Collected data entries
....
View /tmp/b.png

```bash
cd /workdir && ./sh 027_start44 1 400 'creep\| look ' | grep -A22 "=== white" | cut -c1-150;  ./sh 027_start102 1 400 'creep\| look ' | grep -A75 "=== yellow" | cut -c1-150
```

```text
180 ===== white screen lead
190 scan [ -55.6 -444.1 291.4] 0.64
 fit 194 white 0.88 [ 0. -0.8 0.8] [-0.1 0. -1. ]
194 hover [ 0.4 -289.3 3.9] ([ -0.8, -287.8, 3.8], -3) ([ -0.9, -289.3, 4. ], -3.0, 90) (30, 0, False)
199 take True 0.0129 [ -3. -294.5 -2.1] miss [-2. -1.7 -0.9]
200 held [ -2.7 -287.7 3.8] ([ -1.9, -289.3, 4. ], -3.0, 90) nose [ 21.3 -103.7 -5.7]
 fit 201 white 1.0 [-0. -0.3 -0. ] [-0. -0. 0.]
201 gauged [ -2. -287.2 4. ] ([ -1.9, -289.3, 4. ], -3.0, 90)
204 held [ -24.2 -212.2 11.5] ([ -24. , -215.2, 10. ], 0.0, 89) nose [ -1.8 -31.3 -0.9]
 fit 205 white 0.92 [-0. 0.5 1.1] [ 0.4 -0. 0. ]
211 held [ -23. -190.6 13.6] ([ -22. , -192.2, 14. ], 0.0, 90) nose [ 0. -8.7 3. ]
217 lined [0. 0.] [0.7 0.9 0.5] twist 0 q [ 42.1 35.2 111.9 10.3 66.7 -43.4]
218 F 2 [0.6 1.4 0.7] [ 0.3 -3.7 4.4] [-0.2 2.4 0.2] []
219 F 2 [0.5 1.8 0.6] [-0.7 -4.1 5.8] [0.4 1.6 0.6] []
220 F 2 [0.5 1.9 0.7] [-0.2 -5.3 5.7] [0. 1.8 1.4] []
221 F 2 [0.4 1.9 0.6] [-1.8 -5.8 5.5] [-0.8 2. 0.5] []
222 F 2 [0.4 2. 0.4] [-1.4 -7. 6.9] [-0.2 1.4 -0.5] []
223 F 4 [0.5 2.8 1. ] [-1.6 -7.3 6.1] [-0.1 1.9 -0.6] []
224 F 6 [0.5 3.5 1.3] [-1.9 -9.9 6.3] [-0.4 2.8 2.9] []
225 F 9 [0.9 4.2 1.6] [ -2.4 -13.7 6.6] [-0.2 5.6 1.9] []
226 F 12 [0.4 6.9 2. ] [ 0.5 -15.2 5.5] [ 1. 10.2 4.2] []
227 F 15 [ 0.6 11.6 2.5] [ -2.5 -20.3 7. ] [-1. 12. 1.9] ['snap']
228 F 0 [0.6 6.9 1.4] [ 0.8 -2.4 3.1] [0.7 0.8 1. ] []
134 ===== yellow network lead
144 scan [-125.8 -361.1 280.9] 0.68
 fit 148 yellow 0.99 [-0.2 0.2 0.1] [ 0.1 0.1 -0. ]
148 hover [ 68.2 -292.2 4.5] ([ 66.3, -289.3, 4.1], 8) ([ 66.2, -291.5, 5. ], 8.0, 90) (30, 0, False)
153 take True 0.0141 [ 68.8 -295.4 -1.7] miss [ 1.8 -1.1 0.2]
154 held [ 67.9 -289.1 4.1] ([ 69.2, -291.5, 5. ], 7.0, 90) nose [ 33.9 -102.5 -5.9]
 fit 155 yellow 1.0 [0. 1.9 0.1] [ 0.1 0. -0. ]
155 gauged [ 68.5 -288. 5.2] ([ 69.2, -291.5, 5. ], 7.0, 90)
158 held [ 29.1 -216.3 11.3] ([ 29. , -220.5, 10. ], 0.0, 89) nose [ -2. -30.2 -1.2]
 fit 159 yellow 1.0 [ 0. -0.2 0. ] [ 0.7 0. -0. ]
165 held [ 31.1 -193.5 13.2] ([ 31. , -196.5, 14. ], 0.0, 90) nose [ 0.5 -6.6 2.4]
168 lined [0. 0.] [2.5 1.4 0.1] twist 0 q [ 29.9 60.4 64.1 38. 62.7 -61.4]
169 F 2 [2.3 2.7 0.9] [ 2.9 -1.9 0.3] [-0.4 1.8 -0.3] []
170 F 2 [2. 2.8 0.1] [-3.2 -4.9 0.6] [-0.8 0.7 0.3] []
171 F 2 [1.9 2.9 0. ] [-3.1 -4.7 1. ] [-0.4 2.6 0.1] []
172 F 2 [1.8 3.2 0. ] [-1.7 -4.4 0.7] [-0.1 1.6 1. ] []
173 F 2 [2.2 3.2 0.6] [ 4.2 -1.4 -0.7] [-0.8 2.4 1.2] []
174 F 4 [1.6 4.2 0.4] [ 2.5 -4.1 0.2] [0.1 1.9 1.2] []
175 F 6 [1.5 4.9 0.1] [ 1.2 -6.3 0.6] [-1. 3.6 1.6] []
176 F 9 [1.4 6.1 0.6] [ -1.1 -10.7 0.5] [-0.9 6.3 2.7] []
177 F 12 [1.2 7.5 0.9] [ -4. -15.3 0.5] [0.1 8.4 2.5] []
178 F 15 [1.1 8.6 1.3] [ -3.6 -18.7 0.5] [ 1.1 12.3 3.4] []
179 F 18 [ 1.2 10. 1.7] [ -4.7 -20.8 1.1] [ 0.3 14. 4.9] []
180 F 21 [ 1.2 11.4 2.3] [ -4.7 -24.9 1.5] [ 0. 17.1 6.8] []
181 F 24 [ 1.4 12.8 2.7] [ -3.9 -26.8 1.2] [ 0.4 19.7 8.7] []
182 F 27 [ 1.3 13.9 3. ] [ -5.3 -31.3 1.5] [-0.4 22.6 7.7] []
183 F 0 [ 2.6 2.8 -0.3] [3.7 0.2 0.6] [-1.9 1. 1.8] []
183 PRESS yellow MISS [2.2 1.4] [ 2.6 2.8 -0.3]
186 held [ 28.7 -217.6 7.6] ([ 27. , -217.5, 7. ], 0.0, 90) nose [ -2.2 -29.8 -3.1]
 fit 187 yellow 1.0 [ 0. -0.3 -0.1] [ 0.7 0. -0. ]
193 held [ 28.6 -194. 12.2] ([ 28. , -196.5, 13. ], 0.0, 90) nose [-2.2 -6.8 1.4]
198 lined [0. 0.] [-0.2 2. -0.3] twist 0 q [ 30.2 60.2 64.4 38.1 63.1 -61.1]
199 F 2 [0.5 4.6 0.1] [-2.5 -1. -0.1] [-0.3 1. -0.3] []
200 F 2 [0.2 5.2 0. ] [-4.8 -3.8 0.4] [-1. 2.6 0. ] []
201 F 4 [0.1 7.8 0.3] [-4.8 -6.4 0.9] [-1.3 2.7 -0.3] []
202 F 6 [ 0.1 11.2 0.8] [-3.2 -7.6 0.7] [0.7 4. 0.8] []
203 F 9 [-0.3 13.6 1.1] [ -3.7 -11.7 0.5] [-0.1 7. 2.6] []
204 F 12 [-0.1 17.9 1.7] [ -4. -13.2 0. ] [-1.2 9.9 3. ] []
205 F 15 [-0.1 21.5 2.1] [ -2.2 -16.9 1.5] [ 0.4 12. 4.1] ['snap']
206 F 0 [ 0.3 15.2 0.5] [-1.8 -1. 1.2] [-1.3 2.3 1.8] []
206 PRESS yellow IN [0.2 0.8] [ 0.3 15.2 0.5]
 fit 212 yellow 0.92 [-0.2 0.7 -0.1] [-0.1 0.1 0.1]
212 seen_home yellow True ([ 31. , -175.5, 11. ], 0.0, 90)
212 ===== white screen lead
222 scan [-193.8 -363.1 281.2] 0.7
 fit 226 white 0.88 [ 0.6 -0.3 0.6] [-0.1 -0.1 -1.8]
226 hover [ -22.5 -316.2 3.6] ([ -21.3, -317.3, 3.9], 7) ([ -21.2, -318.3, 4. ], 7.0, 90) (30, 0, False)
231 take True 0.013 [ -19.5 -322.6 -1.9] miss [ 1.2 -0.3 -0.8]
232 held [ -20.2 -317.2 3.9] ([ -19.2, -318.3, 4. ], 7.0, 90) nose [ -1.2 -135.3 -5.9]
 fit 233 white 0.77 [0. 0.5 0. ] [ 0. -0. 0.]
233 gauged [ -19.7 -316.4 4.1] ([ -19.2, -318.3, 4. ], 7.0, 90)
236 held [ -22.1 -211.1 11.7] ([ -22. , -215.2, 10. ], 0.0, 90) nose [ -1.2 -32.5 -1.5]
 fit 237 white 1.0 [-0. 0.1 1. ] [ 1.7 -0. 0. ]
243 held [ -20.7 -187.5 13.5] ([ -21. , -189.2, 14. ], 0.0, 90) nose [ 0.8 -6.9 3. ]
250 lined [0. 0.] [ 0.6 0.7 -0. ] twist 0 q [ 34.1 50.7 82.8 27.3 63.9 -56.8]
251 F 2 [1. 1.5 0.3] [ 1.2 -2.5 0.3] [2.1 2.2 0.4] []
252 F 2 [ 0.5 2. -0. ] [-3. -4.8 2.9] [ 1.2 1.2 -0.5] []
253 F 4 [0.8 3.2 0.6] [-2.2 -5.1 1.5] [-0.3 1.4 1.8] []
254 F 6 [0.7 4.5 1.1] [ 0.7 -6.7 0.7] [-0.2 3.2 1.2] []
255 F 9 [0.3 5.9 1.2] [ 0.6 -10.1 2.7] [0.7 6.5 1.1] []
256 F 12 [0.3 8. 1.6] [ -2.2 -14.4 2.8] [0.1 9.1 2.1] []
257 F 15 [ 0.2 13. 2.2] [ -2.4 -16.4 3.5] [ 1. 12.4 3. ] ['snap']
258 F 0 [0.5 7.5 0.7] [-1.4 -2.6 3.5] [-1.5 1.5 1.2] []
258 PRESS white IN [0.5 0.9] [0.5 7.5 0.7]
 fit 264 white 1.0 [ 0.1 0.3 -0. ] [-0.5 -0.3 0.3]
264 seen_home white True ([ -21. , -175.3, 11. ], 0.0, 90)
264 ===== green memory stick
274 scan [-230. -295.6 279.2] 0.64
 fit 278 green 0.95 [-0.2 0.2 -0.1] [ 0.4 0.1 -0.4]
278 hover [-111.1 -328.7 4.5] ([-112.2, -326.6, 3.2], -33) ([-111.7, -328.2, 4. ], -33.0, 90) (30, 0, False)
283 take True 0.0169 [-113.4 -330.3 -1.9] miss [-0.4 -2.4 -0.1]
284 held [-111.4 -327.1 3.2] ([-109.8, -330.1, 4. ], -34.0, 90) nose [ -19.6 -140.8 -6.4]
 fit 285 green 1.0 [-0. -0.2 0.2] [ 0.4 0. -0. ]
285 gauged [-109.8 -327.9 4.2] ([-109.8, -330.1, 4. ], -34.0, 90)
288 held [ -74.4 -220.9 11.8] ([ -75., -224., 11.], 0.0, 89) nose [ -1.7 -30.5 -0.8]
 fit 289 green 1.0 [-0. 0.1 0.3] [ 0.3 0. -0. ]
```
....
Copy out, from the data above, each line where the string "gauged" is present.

201 gauged [ -2. -287.2 4. ] ([ -1.9, -289.3, 4. ], -3.0, 90)
155 gauged [ 68.5 -288. 5.2] ([ 69.2, -291.5, 5. ], 7.0, 90)
233 gauged [ -19.7 -316.4 4.1] ([ -19.2, -318.3, 4. ], 7.0, 90)
285 gauged [-109.8 -327.9 4.2] ([-109.8, -330.1, 4. ], -34.0, 90)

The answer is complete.